Ed Oscuro wrote:Of course, but I think it's worth just reiterating that there is no tiny gremlin inside the PC watching a tiny square monitor. Aspect ratio really doesn't exist outside of the output.
It exists when the artist is drawing a sprite on their work machine which highly likely had an aspect ratio of 4:3.

I imagine it is very hard to try and draw things on such a setup so they would look most natural stretched on the horizontal direction.

Stuff like this always makes my head hurt thinking about it. I'd say old hardware had so many quirks but I believe even modern games are often rendered at resolutions that are different from what they ultimately get displayed at.
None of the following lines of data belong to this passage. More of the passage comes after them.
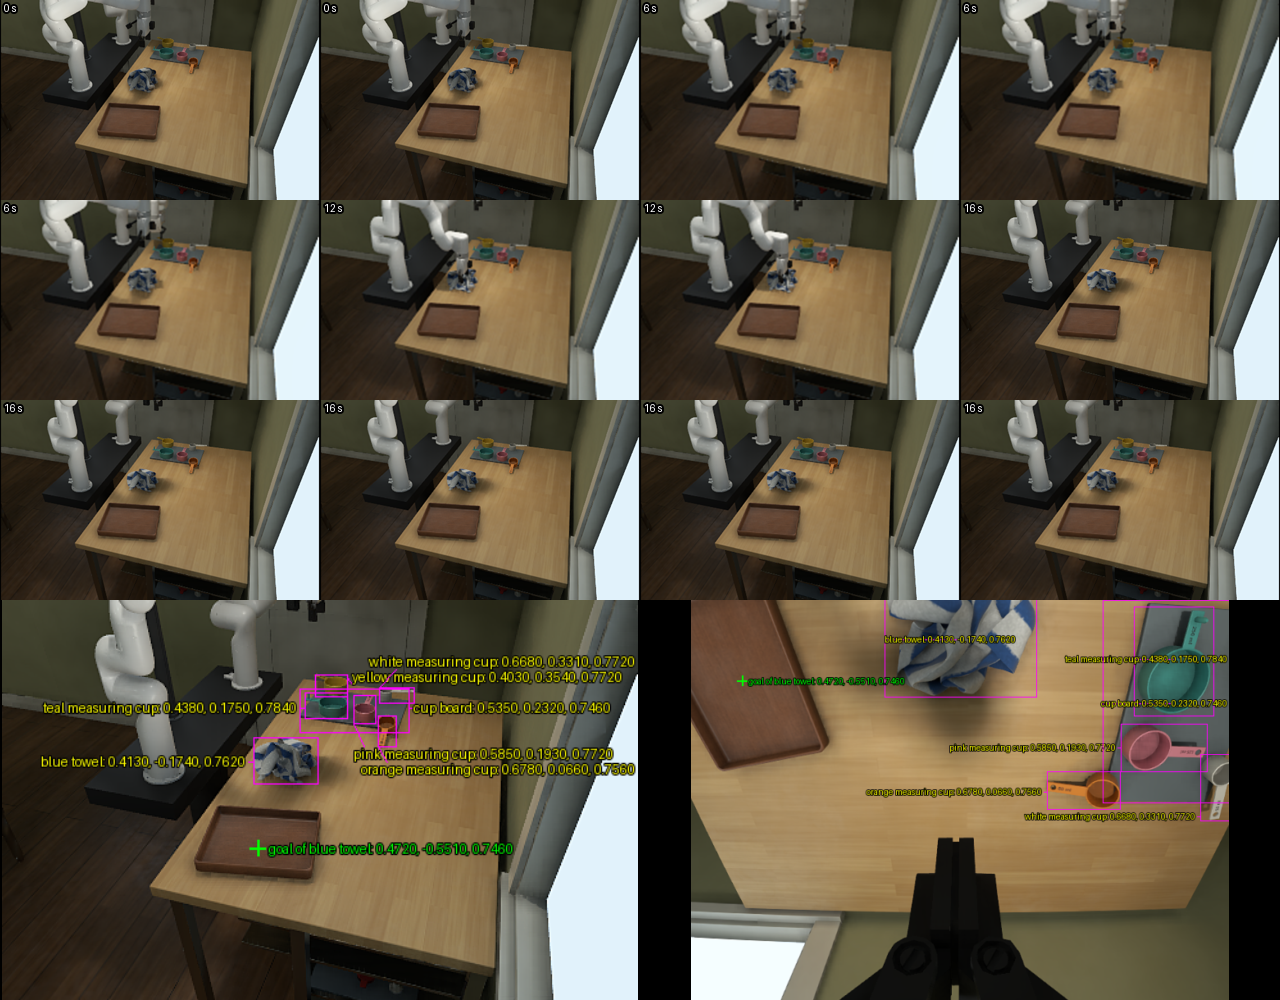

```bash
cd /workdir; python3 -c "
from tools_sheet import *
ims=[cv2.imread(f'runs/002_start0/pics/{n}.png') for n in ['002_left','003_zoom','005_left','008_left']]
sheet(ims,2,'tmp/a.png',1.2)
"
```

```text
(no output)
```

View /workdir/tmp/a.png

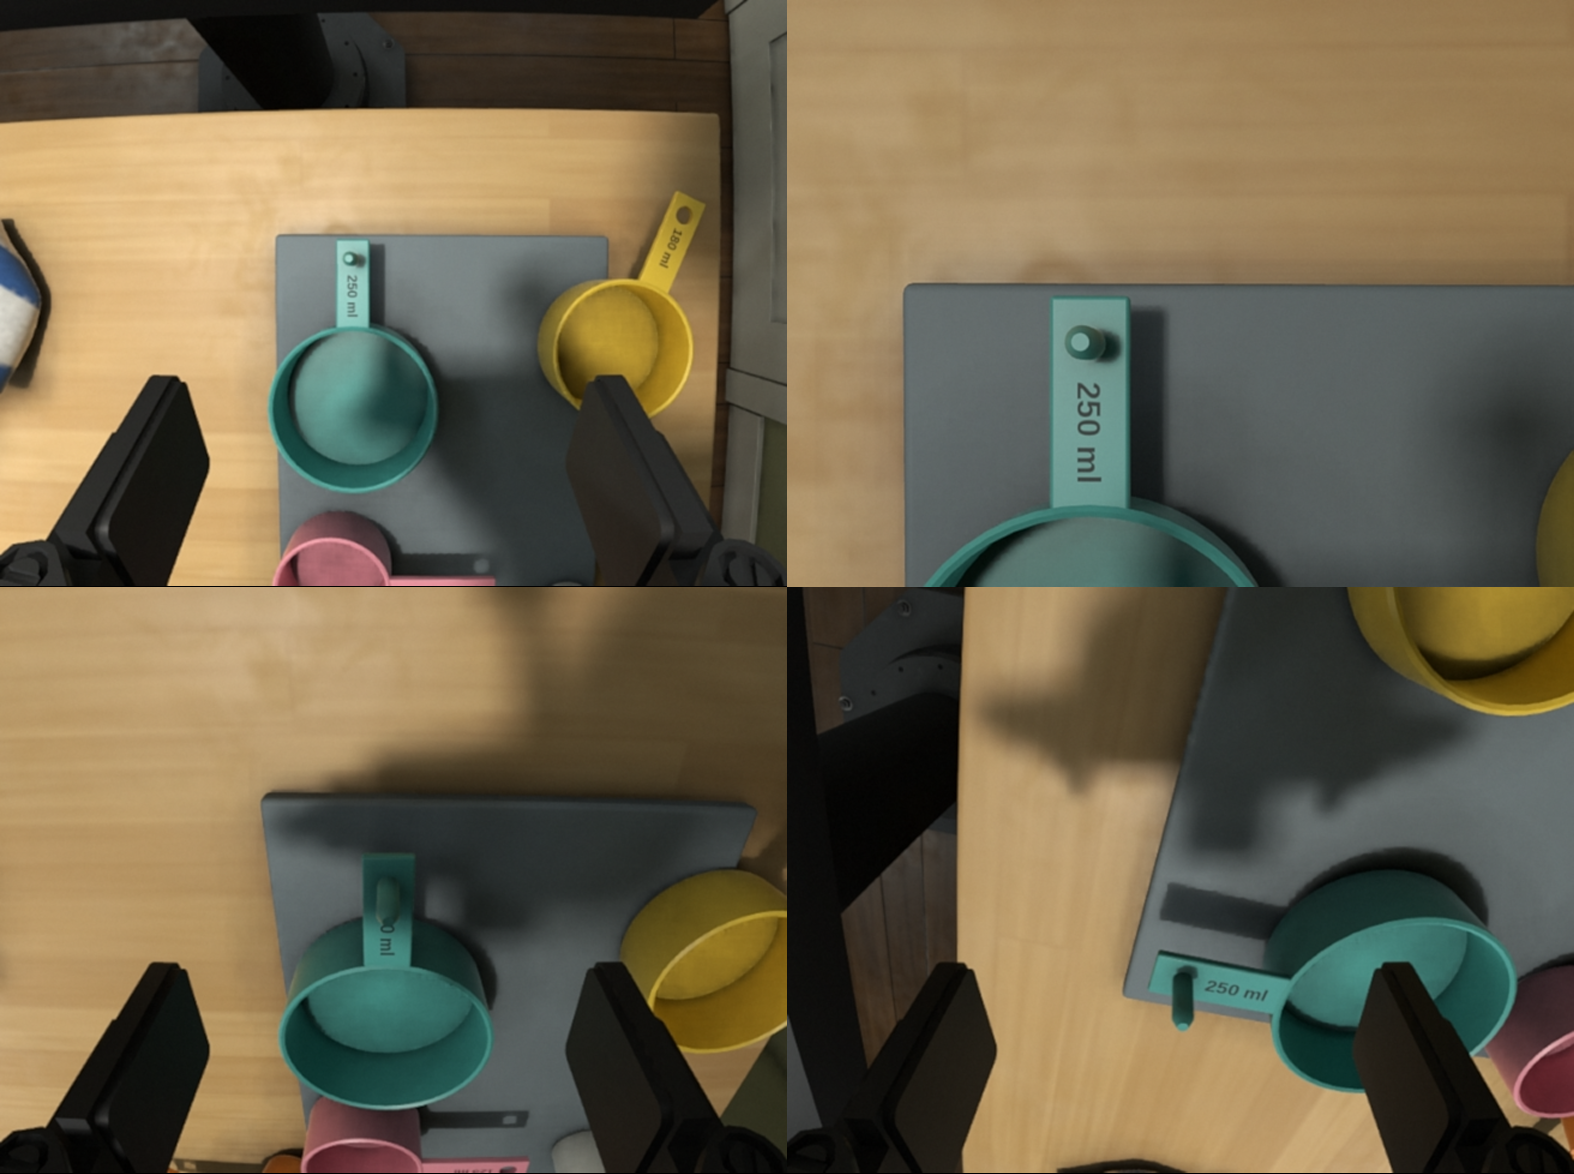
Of course with 3D graphics it is much easier to keep things looking consistent. Not so with sprite graphics which by nature have a native resolution.
SuperDeadite wrote:As for Japanese computers running in very high resolutions, this shouldn't be so surprising. Kanji is essentially unreadable in 15khz unless you use huge fonts. Therefore even the earliest PC-88s supported 24khz. It was the main reason NEC dominated the buisness world so early.

Ah, that little detail I already knew about. But one must remember that there is a world of difference between high res text modes and high res modes for running games. Getting a 512x512 sprite based games with a lot of things going on to run smoothly must be quite a challenge.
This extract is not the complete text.